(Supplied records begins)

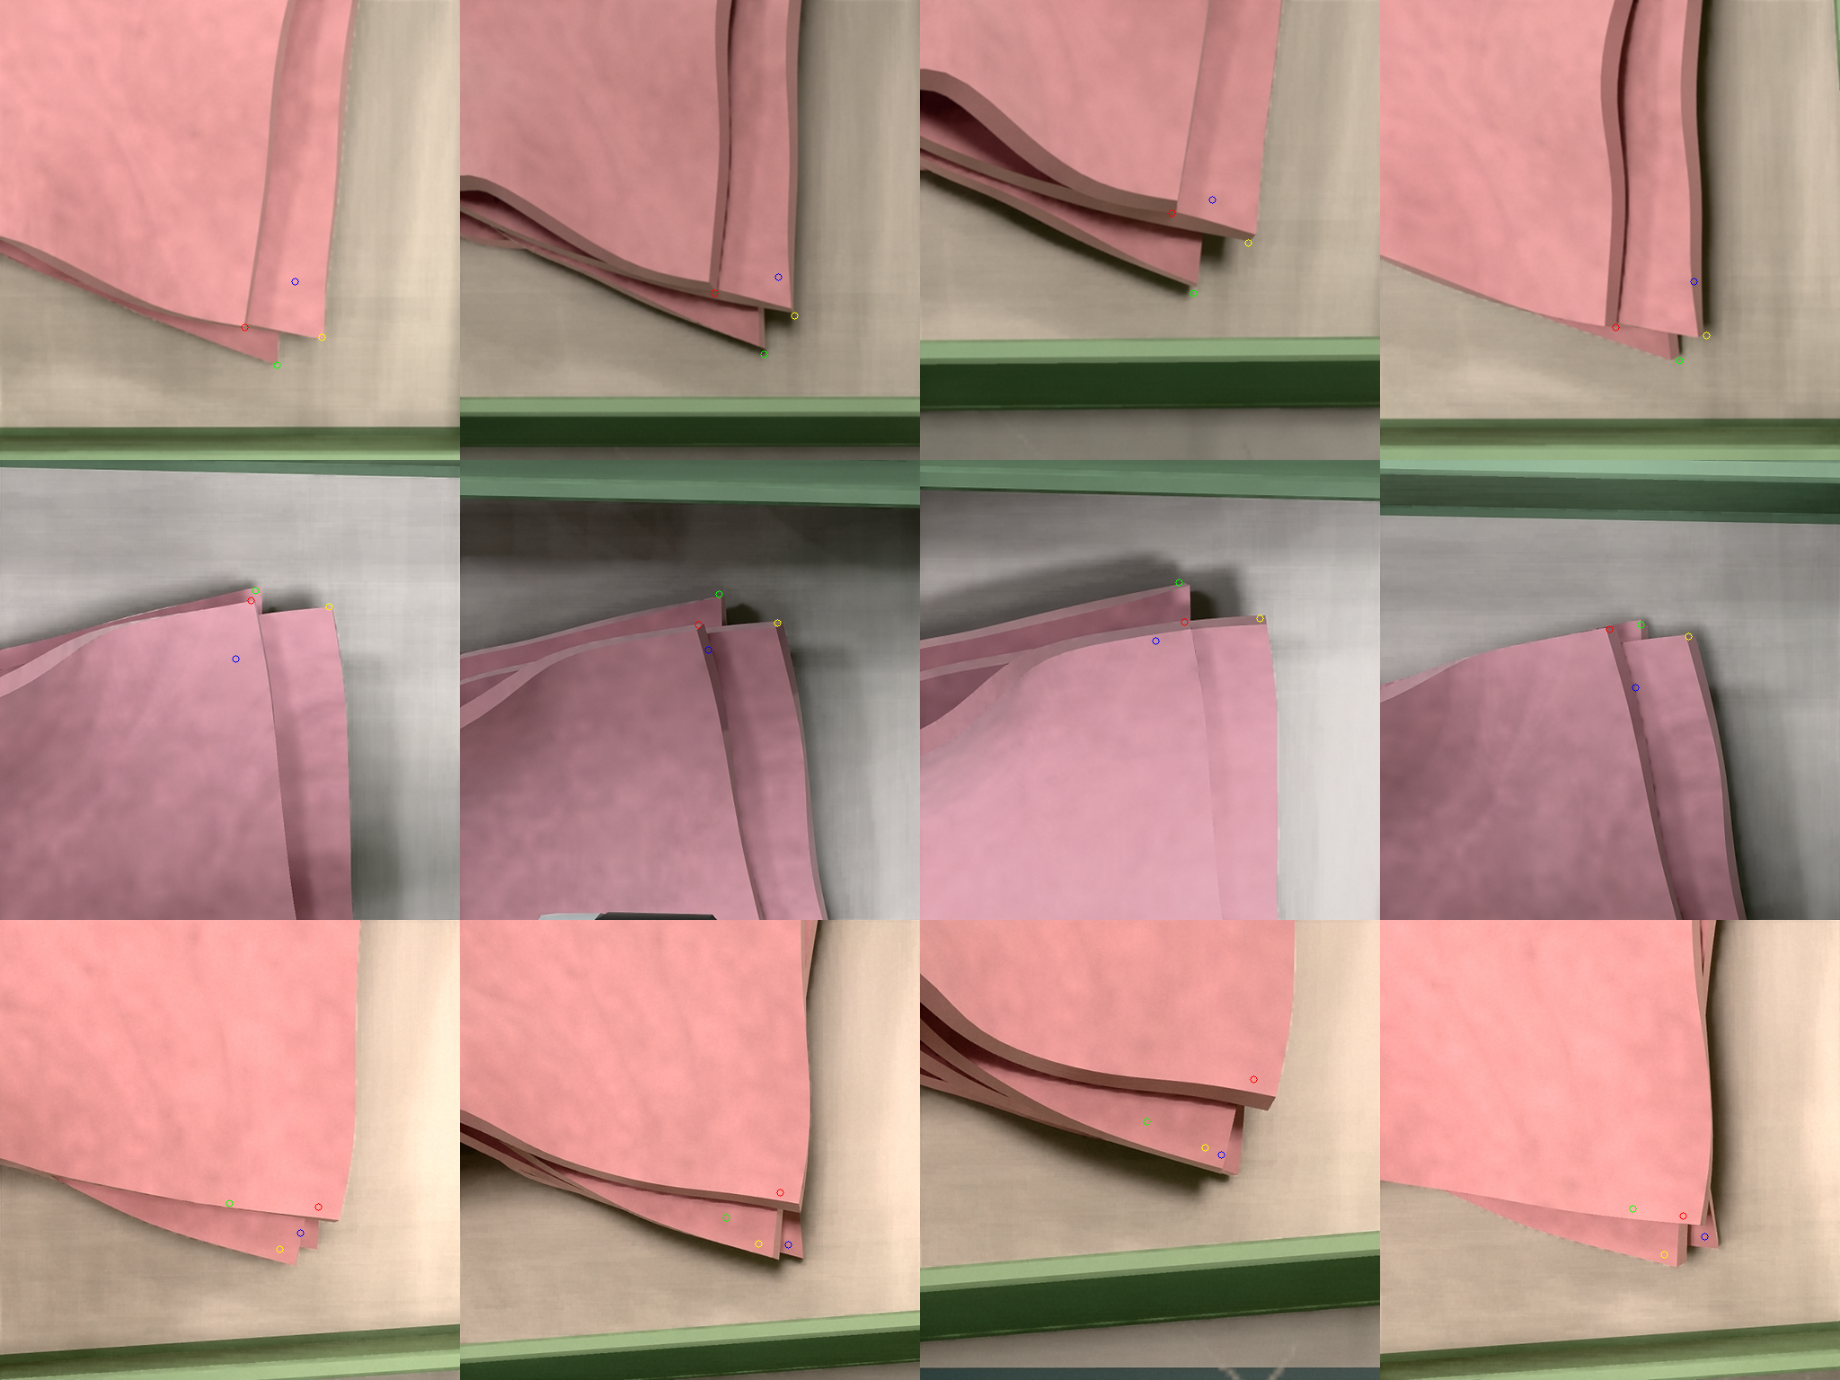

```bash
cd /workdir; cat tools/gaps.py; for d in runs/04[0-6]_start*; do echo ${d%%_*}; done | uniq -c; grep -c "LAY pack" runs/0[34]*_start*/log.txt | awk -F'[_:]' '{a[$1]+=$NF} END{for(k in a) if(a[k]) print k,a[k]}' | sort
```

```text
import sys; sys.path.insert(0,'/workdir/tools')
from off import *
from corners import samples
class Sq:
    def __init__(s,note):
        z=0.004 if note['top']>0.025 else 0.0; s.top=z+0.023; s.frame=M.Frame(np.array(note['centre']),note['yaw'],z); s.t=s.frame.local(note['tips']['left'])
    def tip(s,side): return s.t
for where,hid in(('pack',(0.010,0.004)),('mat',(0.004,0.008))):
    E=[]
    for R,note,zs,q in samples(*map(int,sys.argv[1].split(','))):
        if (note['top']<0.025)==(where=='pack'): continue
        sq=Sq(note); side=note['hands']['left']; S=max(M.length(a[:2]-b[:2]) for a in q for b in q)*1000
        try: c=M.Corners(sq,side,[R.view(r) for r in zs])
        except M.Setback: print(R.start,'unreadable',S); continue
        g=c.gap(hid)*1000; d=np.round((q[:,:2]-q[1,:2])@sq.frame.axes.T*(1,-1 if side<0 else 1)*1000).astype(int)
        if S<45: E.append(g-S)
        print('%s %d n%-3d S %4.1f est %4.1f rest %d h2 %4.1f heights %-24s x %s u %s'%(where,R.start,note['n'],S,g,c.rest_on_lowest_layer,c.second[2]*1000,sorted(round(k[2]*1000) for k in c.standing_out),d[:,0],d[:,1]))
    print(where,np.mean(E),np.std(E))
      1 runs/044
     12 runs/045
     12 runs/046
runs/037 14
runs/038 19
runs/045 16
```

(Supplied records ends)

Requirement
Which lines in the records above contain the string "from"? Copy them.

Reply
from off import *
from corners import samples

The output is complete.